I then became aware that I was far too hot. The other patients on the ward agreed with me that it was too hot the next morning. I tried pushing the blankets off me, but I was still feeling very stifled by the temperature. Once again I summoned the nurse. She arrived immediately. She then said, 'Well, I'll just push these blankets off you.' I advised her that I had already pushed them off me and that I wanted a fan. She said and I quote, 'Ok, well I'll just push these blankets off you and then you buzz me if you're still hot.' Then she walked off. Heavy sigh. I am still too hot. So I called her again and she turned up. I asked for a fan. She took my temperature and she then told me, that from a clinical point of view I did not need a fan. At what point does somebody clinically need a fan? I said to her, 'I don't care what my temperature is. I'm telling you I'm too hot and I would like a fan so you decide whether you want to help me or not'. She told me that there were no fans on the ward. 'There are two in the waiting room!' I told her. Finally she agreed to get me a fan. What a waste of time. In the morning, I was once again refused pain medication. I asked several times and was always told to simply wait longer. I was also told to find my own breakfast but I could barely move!
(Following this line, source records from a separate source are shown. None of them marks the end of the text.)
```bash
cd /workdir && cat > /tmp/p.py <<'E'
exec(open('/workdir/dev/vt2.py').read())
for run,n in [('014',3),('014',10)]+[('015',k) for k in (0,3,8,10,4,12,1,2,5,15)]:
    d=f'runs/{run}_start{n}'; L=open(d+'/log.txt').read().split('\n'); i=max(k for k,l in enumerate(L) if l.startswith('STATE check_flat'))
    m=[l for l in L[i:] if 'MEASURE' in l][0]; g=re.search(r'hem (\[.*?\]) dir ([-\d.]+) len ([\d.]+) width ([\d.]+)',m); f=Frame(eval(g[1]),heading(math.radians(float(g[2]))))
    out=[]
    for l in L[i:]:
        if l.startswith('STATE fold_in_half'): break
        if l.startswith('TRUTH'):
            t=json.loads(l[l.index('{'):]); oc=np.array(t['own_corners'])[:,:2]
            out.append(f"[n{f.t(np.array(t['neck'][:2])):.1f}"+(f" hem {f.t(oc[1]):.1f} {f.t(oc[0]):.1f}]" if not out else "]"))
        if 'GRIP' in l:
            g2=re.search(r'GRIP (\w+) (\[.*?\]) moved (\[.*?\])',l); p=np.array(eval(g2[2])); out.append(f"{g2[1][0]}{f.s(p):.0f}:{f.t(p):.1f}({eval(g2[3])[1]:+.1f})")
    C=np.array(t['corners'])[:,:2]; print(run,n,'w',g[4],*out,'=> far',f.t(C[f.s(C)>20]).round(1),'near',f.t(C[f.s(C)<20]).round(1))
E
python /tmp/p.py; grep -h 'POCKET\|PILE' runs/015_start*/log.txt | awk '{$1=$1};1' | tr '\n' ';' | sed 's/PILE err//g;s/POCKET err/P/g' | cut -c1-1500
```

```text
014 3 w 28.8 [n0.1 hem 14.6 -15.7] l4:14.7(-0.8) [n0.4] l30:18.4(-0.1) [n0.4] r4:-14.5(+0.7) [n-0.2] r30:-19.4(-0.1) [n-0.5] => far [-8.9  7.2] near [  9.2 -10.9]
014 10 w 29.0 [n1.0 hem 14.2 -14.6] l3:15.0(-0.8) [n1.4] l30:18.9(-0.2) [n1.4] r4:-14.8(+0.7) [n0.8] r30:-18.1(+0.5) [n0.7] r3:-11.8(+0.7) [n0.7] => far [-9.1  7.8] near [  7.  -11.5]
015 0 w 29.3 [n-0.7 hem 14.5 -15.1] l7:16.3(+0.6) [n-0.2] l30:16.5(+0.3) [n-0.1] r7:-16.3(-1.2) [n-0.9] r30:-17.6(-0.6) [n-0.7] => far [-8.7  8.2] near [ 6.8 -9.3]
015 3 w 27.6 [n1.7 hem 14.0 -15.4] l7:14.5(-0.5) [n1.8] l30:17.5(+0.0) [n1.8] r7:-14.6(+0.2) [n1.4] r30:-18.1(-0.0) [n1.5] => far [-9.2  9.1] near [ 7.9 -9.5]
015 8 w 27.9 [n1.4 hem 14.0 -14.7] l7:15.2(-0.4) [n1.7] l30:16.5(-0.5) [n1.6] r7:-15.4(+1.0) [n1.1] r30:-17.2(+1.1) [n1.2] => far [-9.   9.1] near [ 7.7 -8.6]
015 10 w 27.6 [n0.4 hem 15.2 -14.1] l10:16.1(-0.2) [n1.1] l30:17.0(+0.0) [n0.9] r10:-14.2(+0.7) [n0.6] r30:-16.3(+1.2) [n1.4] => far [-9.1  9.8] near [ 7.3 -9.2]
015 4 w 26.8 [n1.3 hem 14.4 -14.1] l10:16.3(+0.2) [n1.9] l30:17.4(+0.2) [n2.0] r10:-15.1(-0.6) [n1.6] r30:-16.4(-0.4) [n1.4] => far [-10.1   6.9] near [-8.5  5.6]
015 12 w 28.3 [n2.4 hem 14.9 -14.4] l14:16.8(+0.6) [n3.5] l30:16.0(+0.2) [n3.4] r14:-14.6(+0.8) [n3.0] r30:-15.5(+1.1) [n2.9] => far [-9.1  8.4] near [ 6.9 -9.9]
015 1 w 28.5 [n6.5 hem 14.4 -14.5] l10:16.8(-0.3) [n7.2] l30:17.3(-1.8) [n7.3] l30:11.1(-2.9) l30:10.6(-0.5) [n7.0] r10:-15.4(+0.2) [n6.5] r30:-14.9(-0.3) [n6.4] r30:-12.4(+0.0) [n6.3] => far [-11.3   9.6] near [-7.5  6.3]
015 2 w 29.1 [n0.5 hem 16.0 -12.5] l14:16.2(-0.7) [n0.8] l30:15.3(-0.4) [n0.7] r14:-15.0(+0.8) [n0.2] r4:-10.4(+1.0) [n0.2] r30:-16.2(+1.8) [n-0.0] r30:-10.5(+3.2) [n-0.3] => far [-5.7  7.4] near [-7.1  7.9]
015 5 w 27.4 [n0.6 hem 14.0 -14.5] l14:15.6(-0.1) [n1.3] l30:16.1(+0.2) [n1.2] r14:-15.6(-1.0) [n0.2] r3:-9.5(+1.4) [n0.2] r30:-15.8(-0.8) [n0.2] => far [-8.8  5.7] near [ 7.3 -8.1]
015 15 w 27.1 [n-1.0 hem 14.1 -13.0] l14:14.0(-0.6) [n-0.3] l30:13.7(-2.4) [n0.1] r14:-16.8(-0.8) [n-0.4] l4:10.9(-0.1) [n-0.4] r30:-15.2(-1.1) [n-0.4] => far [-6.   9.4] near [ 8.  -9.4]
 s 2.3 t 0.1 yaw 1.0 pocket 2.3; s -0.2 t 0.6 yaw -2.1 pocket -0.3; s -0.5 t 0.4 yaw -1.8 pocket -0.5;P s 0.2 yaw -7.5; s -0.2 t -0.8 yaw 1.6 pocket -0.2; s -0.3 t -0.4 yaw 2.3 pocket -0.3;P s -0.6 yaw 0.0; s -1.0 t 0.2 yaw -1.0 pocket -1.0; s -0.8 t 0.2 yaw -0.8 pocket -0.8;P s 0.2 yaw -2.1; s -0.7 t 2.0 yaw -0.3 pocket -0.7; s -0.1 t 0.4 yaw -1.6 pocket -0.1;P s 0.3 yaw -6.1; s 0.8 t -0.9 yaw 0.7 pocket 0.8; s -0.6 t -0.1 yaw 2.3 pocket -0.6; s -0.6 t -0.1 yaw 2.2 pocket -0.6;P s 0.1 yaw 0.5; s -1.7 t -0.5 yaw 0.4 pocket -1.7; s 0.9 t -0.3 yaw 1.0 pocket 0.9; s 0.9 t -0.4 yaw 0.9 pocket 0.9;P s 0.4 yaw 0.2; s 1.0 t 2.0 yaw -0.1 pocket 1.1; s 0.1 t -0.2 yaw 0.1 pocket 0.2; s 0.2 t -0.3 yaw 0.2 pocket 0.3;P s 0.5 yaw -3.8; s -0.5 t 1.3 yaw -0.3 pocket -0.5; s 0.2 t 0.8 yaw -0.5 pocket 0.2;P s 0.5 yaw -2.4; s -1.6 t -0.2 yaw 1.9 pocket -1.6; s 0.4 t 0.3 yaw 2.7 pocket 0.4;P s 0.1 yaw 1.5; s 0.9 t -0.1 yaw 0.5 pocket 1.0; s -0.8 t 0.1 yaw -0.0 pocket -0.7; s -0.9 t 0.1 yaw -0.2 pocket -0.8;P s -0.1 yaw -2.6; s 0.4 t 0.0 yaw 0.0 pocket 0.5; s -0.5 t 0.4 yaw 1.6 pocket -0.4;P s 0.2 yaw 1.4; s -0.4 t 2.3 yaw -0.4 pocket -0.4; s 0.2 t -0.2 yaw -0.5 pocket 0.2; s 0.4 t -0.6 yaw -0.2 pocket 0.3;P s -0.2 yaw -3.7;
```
In a final pique of frustration I called my husband and told him to come and get me. I was in no way ready to leave hospital and be by myself at home, but with the ridiculous standard of care offered by the ward I figured I'd be better off at home with a mobile phone, a bottle of water and most importantly at this stage, my painkillers. I struggled to the nurses station and they got a discharge letter and my tablets. Only one very young and kind nurse offered to take the long slow walk with me out of the hospital to my husband's car. And there ends my tale of my treatment on ward 31's staff. After my experience, am I scared to go into hospital again? Yes, very.